U schrijft dat bij investeringsbeslissingen in Nederland ook wordt gekeken naar de mondiale investeringsstrategie en rendementseisen van de vaak buitenlandse moederbedrijven; wat zijn de rendementseisen van de buitenlandse moederbedrijven? Zijn de rendementen waar deze bedrijven mee rekenen voor hun fossiele fabrieken en voor hun (in de toekomst) verduurzaamde fabrieken vergelijkbaar? Zo nee, hoe groot is het verschil in deze rendementen? Zijn deze rendementen waarmee gerekend mag worden bij het verlenen van staatssteun vergelijkbaar? Gebeuren de verduurzamingsinvesteringen niet omdat de bedrijven met hun fossiele fabrieken simpelweg hogere rendementen maken?
U schrijft dat de energieprijzen en de CO2-beprijzing belangrijk zijn voor het investeren in een nieuwe, verduurzaamde fabriek; hoe kan nu waar zijn aangezien die nieuwe fabriek niet draait op huidige (dure) fossiele brandstoffen en geen of in elk geval veel minder last zal hebben van CO2-beprijzing? Kijken bedrijven niet vooral naar de rendementen die de nieuwe fabriek in de toekomst zal maken? Zo ja, wat zijn de belangrijkste determinanten voor dat rendement? Waarom lukt het via de maatwerkafspraken niet om die rendementen op voldoende niveau te krijgen?

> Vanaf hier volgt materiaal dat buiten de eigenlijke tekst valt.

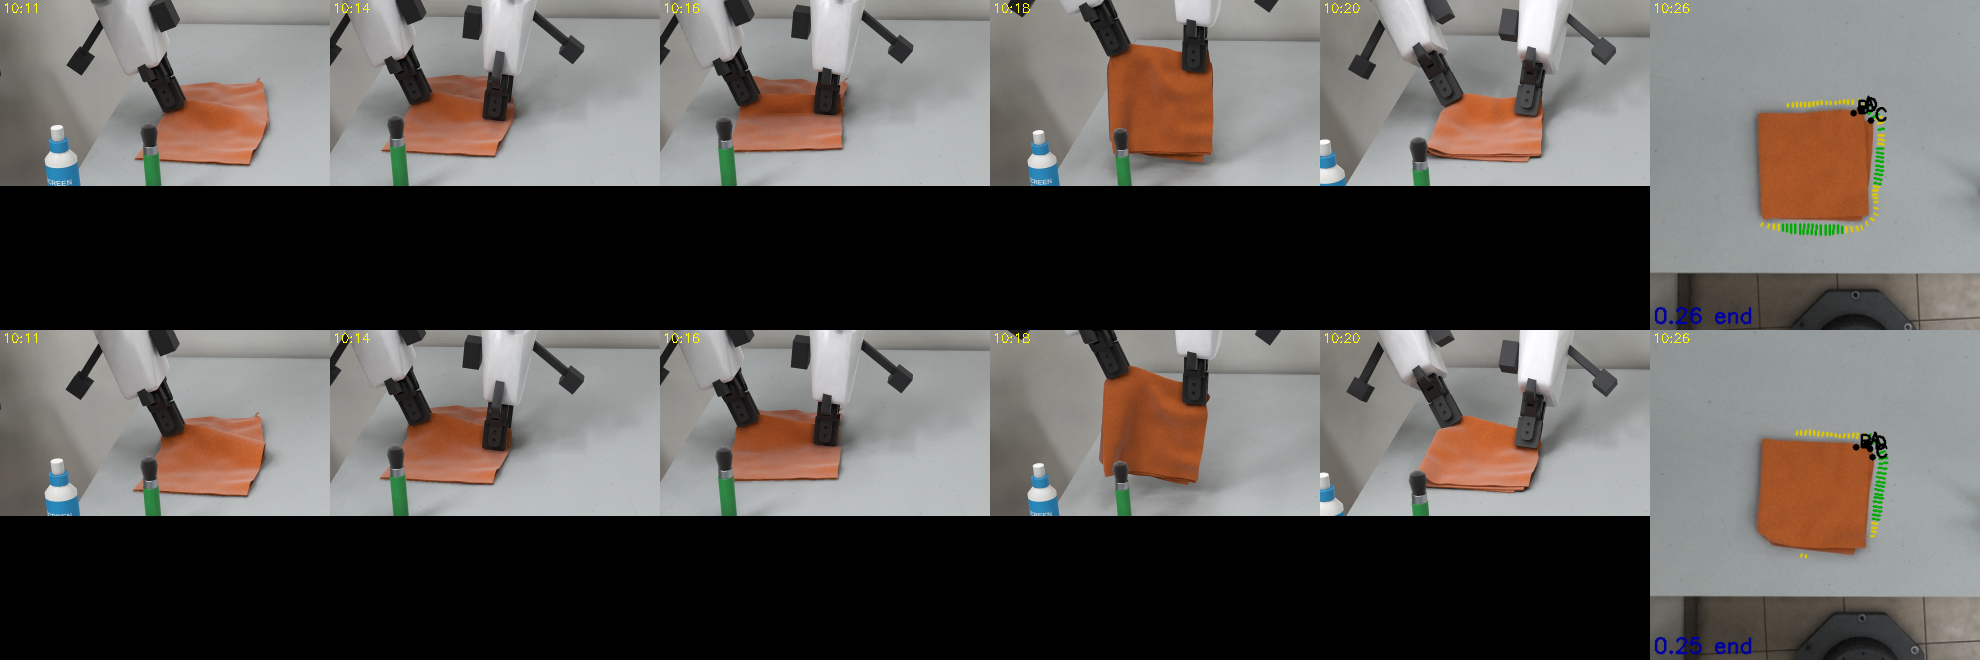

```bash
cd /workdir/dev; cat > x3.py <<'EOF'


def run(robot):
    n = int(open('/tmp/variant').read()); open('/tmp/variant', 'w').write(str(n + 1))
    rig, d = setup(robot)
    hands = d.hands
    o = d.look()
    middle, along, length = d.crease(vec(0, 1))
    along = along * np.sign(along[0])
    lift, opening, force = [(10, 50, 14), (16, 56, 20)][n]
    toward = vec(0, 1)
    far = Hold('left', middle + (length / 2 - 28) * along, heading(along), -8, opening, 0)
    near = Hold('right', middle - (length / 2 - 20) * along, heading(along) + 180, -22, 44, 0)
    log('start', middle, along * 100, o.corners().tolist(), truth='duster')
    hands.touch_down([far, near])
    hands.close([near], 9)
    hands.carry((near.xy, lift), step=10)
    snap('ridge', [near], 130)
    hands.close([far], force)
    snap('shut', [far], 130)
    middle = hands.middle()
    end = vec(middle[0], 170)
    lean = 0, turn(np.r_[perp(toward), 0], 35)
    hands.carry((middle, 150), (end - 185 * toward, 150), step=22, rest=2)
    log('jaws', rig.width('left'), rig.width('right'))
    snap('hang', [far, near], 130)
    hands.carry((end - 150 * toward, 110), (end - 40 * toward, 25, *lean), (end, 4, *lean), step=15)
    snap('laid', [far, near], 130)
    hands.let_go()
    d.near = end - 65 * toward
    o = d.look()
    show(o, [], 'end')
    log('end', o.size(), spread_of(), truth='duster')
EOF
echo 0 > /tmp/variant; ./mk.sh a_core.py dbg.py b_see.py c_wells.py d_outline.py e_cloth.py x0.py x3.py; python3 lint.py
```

U schrijft dat u zich blijft inzetten op het sluiten van maatwerkafspraken, maar wat is er dan nu anders dan de afgelopen jaren waardoor het sluiten van de maatwerkafspraken wel zou lukken? Wat is uw plan B als de maatwerkafspraken niet tot resultaten leiden? En waarom zet u dat plan B niet nu al in?
Bent u bekend met het artikel van Follow The Money van 29 juli jl. over het afschaffen van de CO2-heffing?[2] Bent u het eens met de stelling in het artikel dat, met het afschaffen van de CO2-heffing, de stok achter de deur om de industrie te bewegen om te verduurzamen is weggevallen? Klopt het dat het verduurzamen van de industrie middels de maatwerkafspraken duurder is geworden omdat een deel van de CO2-reductie nu niet meer door de CO2-heffing wordt geregeld? Bent u het eens met de expert in het artikel die stelt dat er geen sprake van een concurrentienadeel voor de hele Nederlandse industrie maar dat het nadeel alleen bestaat voor de meest vervuilende bedrijven, ofwel degene die geen zin hebben om te vergroenen?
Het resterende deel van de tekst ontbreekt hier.